U.S. Supreme Court Addresses the Scope of Federal Wetlands Regulation

The question was how far upstream could the Corps of Engineers go in regulating wetlands. We don’t have the answer yet. What we do know is that the question challenged even the Supreme Court of the United States as evidenced by the opinion issued in the combined cases of Rapanos v. United States and Carabell v. United States Army Corps of Engineers on June 19, 2006.
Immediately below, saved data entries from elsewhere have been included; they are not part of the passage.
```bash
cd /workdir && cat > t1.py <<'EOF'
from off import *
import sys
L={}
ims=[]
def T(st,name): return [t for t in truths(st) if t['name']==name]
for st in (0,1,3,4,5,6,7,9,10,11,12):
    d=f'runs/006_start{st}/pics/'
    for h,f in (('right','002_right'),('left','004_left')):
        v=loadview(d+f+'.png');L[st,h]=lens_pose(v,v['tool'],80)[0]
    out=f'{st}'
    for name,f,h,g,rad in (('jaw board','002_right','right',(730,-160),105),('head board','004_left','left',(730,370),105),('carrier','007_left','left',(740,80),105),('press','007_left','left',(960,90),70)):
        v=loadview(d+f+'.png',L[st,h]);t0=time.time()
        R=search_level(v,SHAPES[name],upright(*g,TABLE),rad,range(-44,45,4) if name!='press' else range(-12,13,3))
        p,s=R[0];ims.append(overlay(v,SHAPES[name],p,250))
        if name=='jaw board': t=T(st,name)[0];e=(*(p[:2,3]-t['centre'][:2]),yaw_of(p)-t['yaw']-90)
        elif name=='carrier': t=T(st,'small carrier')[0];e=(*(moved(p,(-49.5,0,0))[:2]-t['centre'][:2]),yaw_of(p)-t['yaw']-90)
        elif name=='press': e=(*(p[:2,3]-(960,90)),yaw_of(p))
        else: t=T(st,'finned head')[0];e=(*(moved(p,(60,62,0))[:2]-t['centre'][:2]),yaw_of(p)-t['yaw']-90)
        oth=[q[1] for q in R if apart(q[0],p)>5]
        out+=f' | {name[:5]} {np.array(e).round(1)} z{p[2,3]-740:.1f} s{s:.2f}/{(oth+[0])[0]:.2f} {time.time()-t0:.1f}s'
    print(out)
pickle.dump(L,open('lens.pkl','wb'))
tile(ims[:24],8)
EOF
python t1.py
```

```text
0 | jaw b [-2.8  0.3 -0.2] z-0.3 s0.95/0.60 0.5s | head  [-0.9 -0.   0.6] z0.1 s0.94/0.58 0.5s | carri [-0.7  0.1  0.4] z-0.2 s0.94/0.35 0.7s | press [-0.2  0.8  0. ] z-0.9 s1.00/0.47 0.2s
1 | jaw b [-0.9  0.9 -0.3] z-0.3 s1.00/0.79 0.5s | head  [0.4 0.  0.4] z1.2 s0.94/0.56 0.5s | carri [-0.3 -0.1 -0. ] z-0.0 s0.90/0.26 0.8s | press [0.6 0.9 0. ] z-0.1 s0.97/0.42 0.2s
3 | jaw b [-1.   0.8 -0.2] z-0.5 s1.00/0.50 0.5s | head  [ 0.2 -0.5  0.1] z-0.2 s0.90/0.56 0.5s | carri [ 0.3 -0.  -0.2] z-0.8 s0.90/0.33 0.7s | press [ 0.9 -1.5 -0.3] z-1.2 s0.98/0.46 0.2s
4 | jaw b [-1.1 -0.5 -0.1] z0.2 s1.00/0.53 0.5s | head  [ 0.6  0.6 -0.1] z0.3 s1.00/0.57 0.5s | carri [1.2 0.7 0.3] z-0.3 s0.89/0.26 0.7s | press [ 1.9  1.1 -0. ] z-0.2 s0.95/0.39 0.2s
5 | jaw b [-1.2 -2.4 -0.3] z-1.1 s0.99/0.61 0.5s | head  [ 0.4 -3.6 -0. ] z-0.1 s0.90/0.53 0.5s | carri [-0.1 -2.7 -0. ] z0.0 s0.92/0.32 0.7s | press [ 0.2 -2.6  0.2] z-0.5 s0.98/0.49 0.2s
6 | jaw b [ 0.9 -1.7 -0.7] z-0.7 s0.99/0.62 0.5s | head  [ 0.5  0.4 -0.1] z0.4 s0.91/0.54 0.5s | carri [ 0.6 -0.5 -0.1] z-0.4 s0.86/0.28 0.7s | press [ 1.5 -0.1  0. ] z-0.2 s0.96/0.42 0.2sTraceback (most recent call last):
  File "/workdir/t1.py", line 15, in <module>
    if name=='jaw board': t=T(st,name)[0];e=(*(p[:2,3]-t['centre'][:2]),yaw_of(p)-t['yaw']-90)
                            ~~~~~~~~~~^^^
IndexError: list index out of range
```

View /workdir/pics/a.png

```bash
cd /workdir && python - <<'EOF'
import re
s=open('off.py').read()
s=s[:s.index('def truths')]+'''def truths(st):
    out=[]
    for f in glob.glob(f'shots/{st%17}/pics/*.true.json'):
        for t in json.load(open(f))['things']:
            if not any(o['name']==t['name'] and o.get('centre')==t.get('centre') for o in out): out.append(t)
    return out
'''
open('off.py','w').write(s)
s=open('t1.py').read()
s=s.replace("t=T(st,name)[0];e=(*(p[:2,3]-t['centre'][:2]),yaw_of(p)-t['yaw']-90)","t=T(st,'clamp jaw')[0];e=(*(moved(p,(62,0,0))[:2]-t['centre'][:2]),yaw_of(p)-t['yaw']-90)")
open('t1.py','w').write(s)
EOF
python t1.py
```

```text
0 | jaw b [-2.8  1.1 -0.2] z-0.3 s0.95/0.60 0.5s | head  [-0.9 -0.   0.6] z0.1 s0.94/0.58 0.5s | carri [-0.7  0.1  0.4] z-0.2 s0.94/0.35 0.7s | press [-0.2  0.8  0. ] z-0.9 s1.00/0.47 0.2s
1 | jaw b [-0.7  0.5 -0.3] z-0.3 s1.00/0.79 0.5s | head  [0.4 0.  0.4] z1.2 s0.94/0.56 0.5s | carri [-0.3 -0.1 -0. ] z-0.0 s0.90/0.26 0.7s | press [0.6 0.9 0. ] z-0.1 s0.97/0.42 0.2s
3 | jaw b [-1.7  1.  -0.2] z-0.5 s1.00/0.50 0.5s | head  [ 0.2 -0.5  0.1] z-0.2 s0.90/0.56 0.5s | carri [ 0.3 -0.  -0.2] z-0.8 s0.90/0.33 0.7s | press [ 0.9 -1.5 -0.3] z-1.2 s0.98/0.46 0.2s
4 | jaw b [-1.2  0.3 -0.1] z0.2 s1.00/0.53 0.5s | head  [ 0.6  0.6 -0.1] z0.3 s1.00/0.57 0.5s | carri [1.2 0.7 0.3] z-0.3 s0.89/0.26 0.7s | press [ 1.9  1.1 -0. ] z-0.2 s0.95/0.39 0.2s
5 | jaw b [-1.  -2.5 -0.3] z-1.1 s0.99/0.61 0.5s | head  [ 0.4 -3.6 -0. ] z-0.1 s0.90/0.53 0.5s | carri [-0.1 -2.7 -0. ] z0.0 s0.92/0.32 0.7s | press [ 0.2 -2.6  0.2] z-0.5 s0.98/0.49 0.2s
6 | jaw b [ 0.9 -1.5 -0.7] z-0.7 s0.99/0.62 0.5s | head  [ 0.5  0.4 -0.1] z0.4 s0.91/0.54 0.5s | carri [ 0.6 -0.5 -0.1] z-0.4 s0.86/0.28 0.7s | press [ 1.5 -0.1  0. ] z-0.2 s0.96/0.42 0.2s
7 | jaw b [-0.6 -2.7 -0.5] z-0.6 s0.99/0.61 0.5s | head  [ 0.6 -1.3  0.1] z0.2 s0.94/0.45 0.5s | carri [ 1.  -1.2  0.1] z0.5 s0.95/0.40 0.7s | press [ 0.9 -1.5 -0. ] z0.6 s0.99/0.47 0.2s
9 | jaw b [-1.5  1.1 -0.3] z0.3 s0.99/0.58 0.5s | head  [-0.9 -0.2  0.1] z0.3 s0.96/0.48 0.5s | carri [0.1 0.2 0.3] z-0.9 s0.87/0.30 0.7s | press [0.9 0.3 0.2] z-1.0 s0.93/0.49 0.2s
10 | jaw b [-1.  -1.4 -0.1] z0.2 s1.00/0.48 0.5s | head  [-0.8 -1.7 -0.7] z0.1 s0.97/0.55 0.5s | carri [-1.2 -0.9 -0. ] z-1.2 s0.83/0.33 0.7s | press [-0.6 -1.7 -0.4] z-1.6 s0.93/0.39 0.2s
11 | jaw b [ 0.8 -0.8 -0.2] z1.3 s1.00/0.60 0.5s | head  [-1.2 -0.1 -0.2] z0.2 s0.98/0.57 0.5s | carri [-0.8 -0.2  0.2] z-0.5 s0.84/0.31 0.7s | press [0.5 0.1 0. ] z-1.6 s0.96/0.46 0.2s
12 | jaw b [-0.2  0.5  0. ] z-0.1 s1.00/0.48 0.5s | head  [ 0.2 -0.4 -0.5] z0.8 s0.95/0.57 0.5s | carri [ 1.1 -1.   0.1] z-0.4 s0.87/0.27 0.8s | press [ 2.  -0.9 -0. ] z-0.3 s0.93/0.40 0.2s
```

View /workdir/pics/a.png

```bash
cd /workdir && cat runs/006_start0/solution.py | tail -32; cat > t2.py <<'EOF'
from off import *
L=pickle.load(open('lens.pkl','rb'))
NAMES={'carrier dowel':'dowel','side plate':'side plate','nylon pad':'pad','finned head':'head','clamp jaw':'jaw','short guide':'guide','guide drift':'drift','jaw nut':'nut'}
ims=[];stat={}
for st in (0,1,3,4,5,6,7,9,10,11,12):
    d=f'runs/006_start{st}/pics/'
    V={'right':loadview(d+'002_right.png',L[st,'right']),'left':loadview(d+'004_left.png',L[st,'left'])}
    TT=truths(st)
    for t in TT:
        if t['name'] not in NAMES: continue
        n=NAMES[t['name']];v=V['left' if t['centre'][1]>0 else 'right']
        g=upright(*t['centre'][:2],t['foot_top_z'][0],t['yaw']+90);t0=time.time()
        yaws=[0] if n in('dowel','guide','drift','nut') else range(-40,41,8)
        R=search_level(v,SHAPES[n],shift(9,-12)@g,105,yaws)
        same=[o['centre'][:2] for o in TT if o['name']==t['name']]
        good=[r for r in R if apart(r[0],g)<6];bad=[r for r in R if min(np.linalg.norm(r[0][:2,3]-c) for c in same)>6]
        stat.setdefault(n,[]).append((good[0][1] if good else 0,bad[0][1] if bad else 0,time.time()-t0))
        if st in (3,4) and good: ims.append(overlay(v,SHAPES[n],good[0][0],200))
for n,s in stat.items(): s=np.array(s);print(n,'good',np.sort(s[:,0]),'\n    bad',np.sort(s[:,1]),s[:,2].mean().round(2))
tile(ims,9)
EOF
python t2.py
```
Both cases appear to be victories for the landowners. Violations charged against them for not obtaining wetlands permits were thrown out by the Supreme Court. But the landowners are not out of the wetlands yet. Both cases were sent back to the originating court, a District Court in Michigan, for reconsideration. It could still be found that these landowners required permits for their activities in wetlands. More importantly, the landowners have been sent back to square one of a process that has already been going on for seventeen years at considerable financial expense. Adding to the uncertainty, the Supreme Court did not provide a clear standard that the District Court, the Corps of Engineers, or any landowner looking for assurance, could use in the future to determine if a permit was required.

All nine justices agreed that the Corps of Engineers’ permitting authority under the Clean Water Act goes beyond traditional navigable waters, or those on which a boat can float, but disagreed on how far from navigable waters that authority goes. Their ultimate decision was five to four, as close to even as they can get. Four justices, the minority, thought that the Corps’ authority beyond actual navigable waters was practically unending, due to its obligation to protect water quality. Five justices, the majority, thought the Corps had probably exceeded its authority. They set forth two separate standards for determining whether wetlands are regulated and a permit to impact them is required.

One standard states that impacts to wetlands would only require a permit if the wetlands are connected to a navigable water body like a stream or river by a surface connection that flows “relatively permanently” or contains “the ordinary presence of water”. The Court described a connected wetland as one in which it was “difficult to determine where the %u2018water’ ended and the %u2018wetland’ began.” This standard was agreed upon by four justices. These justices would not that require that a permit be obtained to fill wetlands that were connected to a navigable water by storm sewers and culverts and man-made drainage ditches in which water flowed intermittently.

A fifth justice provided a different, less clear cut standard than the other four. Justice Kennedy rejected his associates’ requirement that permits were only necessary for impacts to wetlands that were continually connected to navigable water. He held a permit was required for any impacts to wetlands that could affect the quality of traditional navigable water. Justice Kennedy recognized that this standard required the Corps of Engineers to analyze the downstream impacts of any proposed filling in wetlands and to make a separate determination for each case brought before them.

In interpreting Supreme Court opinions, when two standards are presented, the narrower standard becomes the prevailing one. In this case, that appears to be Justice Kennedy’s “significant effect on water quality” standard, as it causes less of a change to existing Corps policy. This standard essentially leaves us in a “business as usual” status in which the Corps makes a determination on whether a permit is required or not on a case-by case basis. It is expected that cases challenging the Corps’ determinations will continue to be filed in the future. This situation will continue until the Corps develops regulations through a public participation process, clearly defining when a federal wetlands permit is required, or Congress itself amends the Clean Water Act to provide a clear standard.

This case is of limited importance in Virginia, as our State Water Control Law requires that a permit be obtained from the Virginia Department of Environmental Quality for impacts to any wetland. The primary impact of the Supreme Court’s decision on the citizens of Virginia relates to whether a landowner must also get a federal permit from the Corps of Engineers in addition to the Virginia permit for proposed impacts to wetlands.